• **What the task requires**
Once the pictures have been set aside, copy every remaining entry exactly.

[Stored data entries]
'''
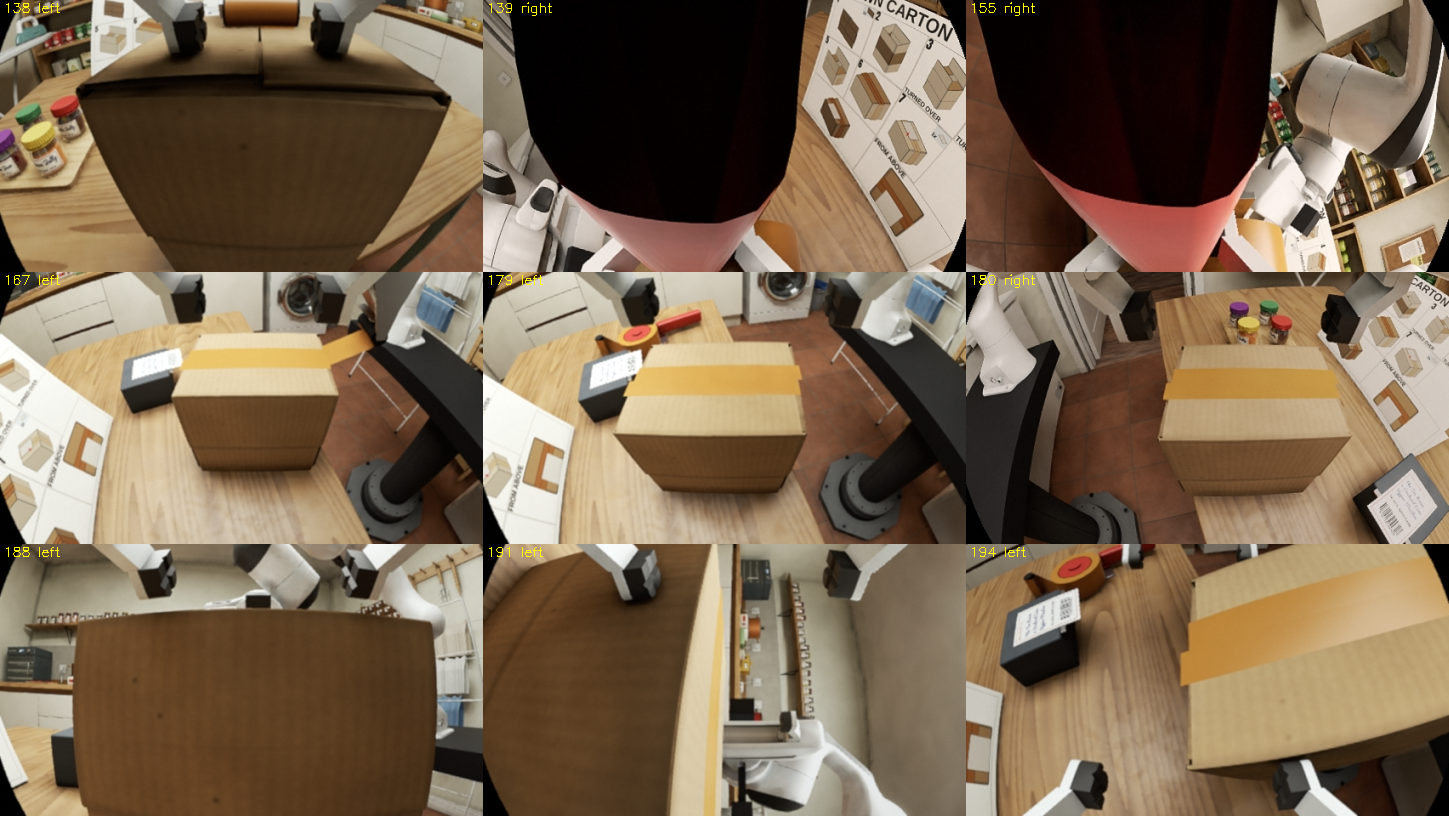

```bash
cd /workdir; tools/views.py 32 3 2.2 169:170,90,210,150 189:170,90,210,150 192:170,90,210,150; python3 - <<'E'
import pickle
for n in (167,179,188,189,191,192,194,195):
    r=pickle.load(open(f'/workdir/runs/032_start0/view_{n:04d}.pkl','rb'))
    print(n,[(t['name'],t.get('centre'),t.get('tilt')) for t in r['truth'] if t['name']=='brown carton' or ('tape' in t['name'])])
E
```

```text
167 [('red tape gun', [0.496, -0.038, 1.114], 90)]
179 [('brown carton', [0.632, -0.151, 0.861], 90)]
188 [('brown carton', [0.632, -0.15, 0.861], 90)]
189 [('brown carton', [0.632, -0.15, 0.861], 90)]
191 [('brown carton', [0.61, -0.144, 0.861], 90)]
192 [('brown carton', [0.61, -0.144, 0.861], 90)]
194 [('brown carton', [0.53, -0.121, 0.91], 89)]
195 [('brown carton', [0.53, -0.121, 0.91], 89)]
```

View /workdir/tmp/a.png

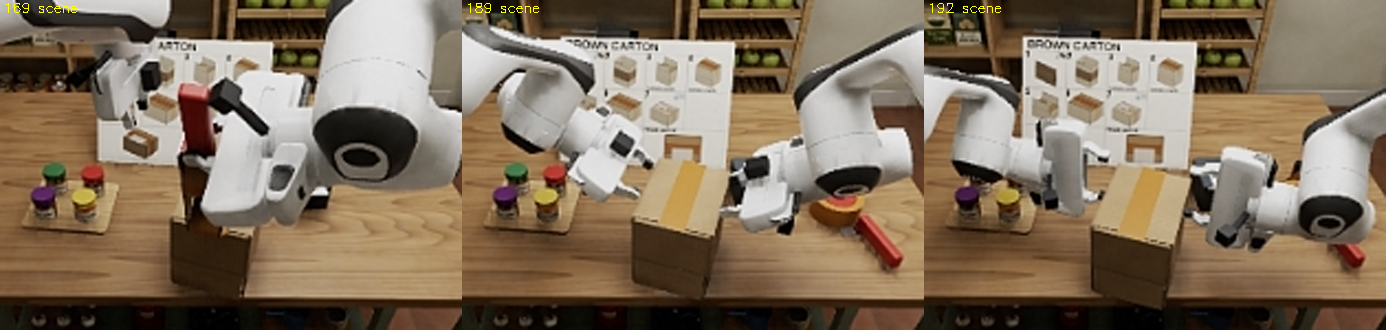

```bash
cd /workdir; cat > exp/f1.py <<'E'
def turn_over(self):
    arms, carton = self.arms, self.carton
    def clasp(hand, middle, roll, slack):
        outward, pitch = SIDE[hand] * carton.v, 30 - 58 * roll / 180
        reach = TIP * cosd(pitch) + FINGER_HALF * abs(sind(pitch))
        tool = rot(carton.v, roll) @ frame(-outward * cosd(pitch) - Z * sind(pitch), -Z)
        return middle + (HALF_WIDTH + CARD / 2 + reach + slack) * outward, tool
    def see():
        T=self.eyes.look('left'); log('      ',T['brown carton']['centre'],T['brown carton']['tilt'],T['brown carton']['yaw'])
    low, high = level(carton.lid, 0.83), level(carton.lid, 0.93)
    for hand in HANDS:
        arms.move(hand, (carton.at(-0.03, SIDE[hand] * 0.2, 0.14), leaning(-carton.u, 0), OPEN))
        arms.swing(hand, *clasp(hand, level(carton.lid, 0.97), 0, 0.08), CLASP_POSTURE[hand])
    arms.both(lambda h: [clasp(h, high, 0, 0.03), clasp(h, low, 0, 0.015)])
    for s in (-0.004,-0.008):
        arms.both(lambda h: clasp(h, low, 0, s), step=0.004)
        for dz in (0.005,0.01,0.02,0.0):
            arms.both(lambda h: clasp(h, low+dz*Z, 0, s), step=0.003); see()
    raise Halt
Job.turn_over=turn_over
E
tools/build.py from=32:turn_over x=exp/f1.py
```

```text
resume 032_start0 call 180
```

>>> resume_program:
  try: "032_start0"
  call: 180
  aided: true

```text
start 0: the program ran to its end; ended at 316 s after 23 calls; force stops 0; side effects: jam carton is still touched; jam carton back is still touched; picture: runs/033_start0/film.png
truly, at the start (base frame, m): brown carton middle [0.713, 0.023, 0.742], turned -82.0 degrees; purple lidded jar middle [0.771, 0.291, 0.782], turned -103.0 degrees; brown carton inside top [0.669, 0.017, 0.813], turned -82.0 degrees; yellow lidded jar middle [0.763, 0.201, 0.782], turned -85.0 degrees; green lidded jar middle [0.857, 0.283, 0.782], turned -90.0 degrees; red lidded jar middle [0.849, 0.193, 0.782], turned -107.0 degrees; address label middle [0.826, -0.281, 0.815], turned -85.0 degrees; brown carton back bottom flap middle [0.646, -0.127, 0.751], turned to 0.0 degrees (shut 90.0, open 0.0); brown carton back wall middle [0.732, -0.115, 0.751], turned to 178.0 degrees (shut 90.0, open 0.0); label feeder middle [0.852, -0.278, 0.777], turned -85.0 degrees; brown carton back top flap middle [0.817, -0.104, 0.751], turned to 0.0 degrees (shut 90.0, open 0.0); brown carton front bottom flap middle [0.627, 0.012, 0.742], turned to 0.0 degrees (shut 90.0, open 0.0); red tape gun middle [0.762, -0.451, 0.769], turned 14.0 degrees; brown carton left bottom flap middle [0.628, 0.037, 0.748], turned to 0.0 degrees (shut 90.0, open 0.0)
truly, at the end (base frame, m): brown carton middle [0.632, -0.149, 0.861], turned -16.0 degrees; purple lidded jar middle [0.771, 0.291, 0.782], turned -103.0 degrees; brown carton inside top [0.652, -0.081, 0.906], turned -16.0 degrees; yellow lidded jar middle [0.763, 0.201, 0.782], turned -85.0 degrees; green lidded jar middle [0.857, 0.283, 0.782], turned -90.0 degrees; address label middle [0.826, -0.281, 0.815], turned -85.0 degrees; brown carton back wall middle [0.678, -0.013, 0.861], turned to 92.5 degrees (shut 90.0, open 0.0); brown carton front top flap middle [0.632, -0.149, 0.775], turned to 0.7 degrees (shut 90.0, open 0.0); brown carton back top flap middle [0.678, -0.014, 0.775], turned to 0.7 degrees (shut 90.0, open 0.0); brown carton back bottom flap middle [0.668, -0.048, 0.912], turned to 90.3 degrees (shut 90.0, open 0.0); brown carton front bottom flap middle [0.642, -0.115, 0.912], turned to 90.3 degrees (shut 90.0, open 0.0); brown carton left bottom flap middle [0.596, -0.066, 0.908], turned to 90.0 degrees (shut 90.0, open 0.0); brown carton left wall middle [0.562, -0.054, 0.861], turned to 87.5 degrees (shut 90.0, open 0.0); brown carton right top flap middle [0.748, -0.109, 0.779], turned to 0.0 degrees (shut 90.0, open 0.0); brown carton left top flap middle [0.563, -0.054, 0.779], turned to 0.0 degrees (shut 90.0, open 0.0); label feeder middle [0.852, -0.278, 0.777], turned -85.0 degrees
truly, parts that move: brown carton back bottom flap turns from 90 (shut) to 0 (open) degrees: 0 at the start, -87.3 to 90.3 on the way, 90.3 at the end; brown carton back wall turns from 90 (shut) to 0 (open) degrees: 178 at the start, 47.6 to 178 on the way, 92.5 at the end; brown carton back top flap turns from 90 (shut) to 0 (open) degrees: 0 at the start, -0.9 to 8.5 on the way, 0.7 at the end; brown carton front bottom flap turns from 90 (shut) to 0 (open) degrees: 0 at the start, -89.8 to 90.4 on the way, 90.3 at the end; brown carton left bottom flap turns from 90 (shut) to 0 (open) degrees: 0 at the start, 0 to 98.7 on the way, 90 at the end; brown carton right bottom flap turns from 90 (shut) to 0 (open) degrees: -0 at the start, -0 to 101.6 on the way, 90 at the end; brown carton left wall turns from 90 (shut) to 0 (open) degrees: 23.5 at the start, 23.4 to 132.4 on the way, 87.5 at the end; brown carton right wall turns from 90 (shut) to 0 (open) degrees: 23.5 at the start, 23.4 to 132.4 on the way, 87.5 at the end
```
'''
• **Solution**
```bash
cd /workdir; tools/views.py 32 3 2.2 169:170,90,210,150 189:170,90,210,150 192:170,90,210,150; python3 - <<'E'
import pickle
for n in (167,179,188,189,191,192,194,195):
    r=pickle.load(open(f'/workdir/runs/032_start0/view_{n:04d}.pkl','rb'))
    print(n,[(t['name'],t.get('centre'),t.get('tilt')) for t in r['truth'] if t['name']=='brown carton' or ('tape' in t['name'])])
E
```

```text
167 [('red tape gun', [0.496, -0.038, 1.114], 90)]
179 [('brown carton', [0.632, -0.151, 0.861], 90)]
188 [('brown carton', [0.632, -0.15, 0.861], 90)]
189 [('brown carton', [0.632, -0.15, 0.861], 90)]
191 [('brown carton', [0.61, -0.144, 0.861], 90)]
192 [('brown carton', [0.61, -0.144, 0.861], 90)]
194 [('brown carton', [0.53, -0.121, 0.91], 89)]
195 [('brown carton', [0.53, -0.121, 0.91], 89)]
```

View /workdir/tmp/a.png


```bash
cd /workdir; cat > exp/f1.py <<'E'
def turn_over(self):
    arms, carton = self.arms, self.carton
    def clasp(hand, middle, roll, slack):
        outward, pitch = SIDE[hand] * carton.v, 30 - 58 * roll / 180
        reach = TIP * cosd(pitch) + FINGER_HALF * abs(sind(pitch))
        tool = rot(carton.v, roll) @ frame(-outward * cosd(pitch) - Z * sind(pitch), -Z)
        return middle + (HALF_WIDTH + CARD / 2 + reach + slack) * outward, tool
    def see():
        T=self.eyes.look('left'); log('      ',T['brown carton']['centre'],T['brown carton']['tilt'],T['brown carton']['yaw'])
    low, high = level(carton.lid, 0.83), level(carton.lid, 0.93)
    for hand in HANDS:
        arms.move(hand, (carton.at(-0.03, SIDE[hand] * 0.2, 0.14), leaning(-carton.u, 0), OPEN))
        arms.swing(hand, *clasp(hand, level(carton.lid, 0.97), 0, 0.08), CLASP_POSTURE[hand])
    arms.both(lambda h: [clasp(h, high, 0, 0.03), clasp(h, low, 0, 0.015)])
    for s in (-0.004,-0.008):
        arms.both(lambda h: clasp(h, low, 0, s), step=0.004)
        for dz in (0.005,0.01,0.02,0.0):
            arms.both(lambda h: clasp(h, low+dz*Z, 0, s), step=0.003); see()
    raise Halt
Job.turn_over=turn_over
E
tools/build.py from=32:turn_over x=exp/f1.py
```

```text
resume 032_start0 call 180
```

>>> resume_program:
  try: "032_start0"
  call: 180
  aided: true

```text
start 0: the program ran to its end; ended at 316 s after 23 calls; force stops 0; side effects: jam carton is still touched; jam carton back is still touched; picture: runs/033_start0/film.png
truly, at the start (base frame, m): brown carton middle [0.713, 0.023, 0.742], turned -82.0 degrees; purple lidded jar middle [0.771, 0.291, 0.782], turned -103.0 degrees; brown carton inside top [0.669, 0.017, 0.813], turned -82.0 degrees; yellow lidded jar middle [0.763, 0.201, 0.782], turned -85.0 degrees; green lidded jar middle [0.857, 0.283, 0.782], turned -90.0 degrees; red lidded jar middle [0.849, 0.193, 0.782], turned -107.0 degrees; address label middle [0.826, -0.281, 0.815], turned -85.0 degrees; brown carton back bottom flap middle [0.646, -0.127, 0.751], turned to 0.0 degrees (shut 90.0, open 0.0); brown carton back wall middle [0.732, -0.115, 0.751], turned to 178.0 degrees (shut 90.0, open 0.0); label feeder middle [0.852, -0.278, 0.777], turned -85.0 degrees; brown carton back top flap middle [0.817, -0.104, 0.751], turned to 0.0 degrees (shut 90.0, open 0.0); brown carton front bottom flap middle [0.627, 0.012, 0.742], turned to 0.0 degrees (shut 90.0, open 0.0); red tape gun middle [0.762, -0.451, 0.769], turned 14.0 degrees; brown carton left bottom flap middle [0.628, 0.037, 0.748], turned to 0.0 degrees (shut 90.0, open 0.0)
truly, at the end (base frame, m): brown carton middle [0.632, -0.149, 0.861], turned -16.0 degrees; purple lidded jar middle [0.771, 0.291, 0.782], turned -103.0 degrees; brown carton inside top [0.652, -0.081, 0.906], turned -16.0 degrees; yellow lidded jar middle [0.763, 0.201, 0.782], turned -85.0 degrees; green lidded jar middle [0.857, 0.283, 0.782], turned -90.0 degrees; address label middle [0.826, -0.281, 0.815], turned -85.0 degrees; brown carton back wall middle [0.678, -0.013, 0.861], turned to 92.5 degrees (shut 90.0, open 0.0); brown carton front top flap middle [0.632, -0.149, 0.775], turned to 0.7 degrees (shut 90.0, open 0.0); brown carton back top flap middle [0.678, -0.014, 0.775], turned to 0.7 degrees (shut 90.0, open 0.0); brown carton back bottom flap middle [0.668, -0.048, 0.912], turned to 90.3 degrees (shut 90.0, open 0.0); brown carton front bottom flap middle [0.642, -0.115, 0.912], turned to 90.3 degrees (shut 90.0, open 0.0); brown carton left bottom flap middle [0.596, -0.066, 0.908], turned to 90.0 degrees (shut 90.0, open 0.0); brown carton left wall middle [0.562, -0.054, 0.861], turned to 87.5 degrees (shut 90.0, open 0.0); brown carton right top flap middle [0.748, -0.109, 0.779], turned to 0.0 degrees (shut 90.0, open 0.0); brown carton left top flap middle [0.563, -0.054, 0.779], turned to 0.0 degrees (shut 90.0, open 0.0); label feeder middle [0.852, -0.278, 0.777], turned -85.0 degrees
truly, parts that move: brown carton back bottom flap turns from 90 (shut) to 0 (open) degrees: 0 at the start, -87.3 to 90.3 on the way, 90.3 at the end; brown carton back wall turns from 90 (shut) to 0 (open) degrees: 178 at the start, 47.6 to 178 on the way, 92.5 at the end; brown carton back top flap turns from 90 (shut) to 0 (open) degrees: 0 at the start, -0.9 to 8.5 on the way, 0.7 at the end; brown carton front bottom flap turns from 90 (shut) to 0 (open) degrees: 0 at the start, -89.8 to 90.4 on the way, 90.3 at the end; brown carton left bottom flap turns from 90 (shut) to 0 (open) degrees: 0 at the start, 0 to 98.7 on the way, 90 at the end; brown carton right bottom flap turns from 90 (shut) to 0 (open) degrees: -0 at the start, -0 to 101.6 on the way, 90 at the end; brown carton left wall turns from 90 (shut) to 0 (open) degrees: 23.5 at the start, 23.4 to 132.4 on the way, 87.5 at the end; brown carton right wall turns from 90 (shut) to 0 (open) degrees: 23.5 at the start, 23.4 to 132.4 on the way, 87.5 at the end
```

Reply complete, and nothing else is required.